Recently, confidence in the U.S. Dollar has been waning. We’re still the top dog, and I expect that we will be for at least a couple of decades to come, but the rise of China as an economic power and cryptocurrencies have been nibbling away at the dominance of the dollar. Most recently, our friends in Saudi Arabia have elected to accept the Chinese Yuan for oil sales with hopes to pay off Chinese debt with a more favorable exchange rate. Personally, I don’t think the dethroning of the U.S. Dollar as a global exchange has received the press that it deserves. It’s not just “inside baseball.” It’s a leaking crack in a dam that may one daybreak.

And did I mention oil? The cost of petroleum for fuel and industrial uses impacts ALL consumer goods and between domestic politics and a war raging in Eastern Europe, oil prices are expected to be volatile for months if not years to come.

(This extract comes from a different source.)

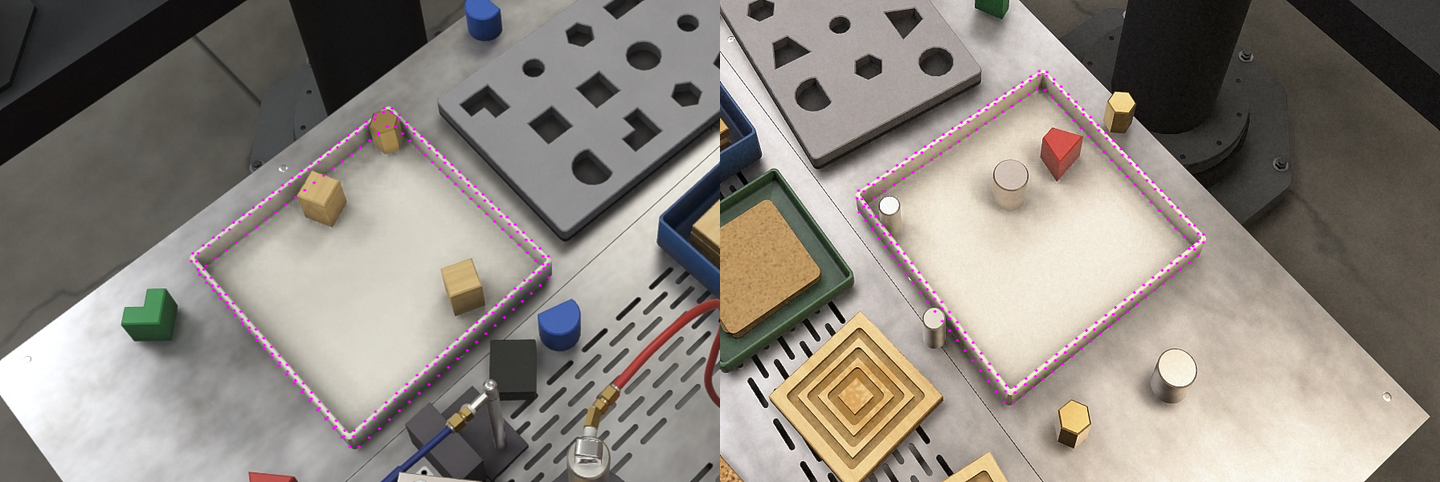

The purveyors of gold and silver have been predicting a total breakdown of western economies for as long as I remember. I don’t let that get me excited, but the factors driving inflation right now are an economic “Perfect Storm.” Earlier this week, the McCook Gazette reported that the City of McCook will raise our utility costs, as it must. Municipal governments are forced to confront the same factors that we do in our business and household budgets. We can and should always ask that our representatives spend our money as carefully as possible. On the whole, I think they do, but there is no immunity from inflation.

If that’s not enough to worry about, our recent economic reports have raised the specter of “stagflation,” which, as the name implies, describes the infrequent collision of stagnation plus inflation. While our inflation rate of 7.9% is at a 40-year high, our anticipated growth in GDP (Gross Domestic Product) has dropped from 4.0% to 2.8%. If inflation remains high and GDP continues to drop, it is then that we find ourselves in some deep Kimchi, because stagflation robs our economic planners of many tools used to tame inflation and has negative effects on job growth, and that’s a whole other topic to unpack.

Suffice it to say that inflation may be with us for a while. Oil prices will eventually stabilize, but at what price, we don’t know. Whatever the case, don’t let it get you down. Snow cones are still 25 cents in McCook, Nebraska.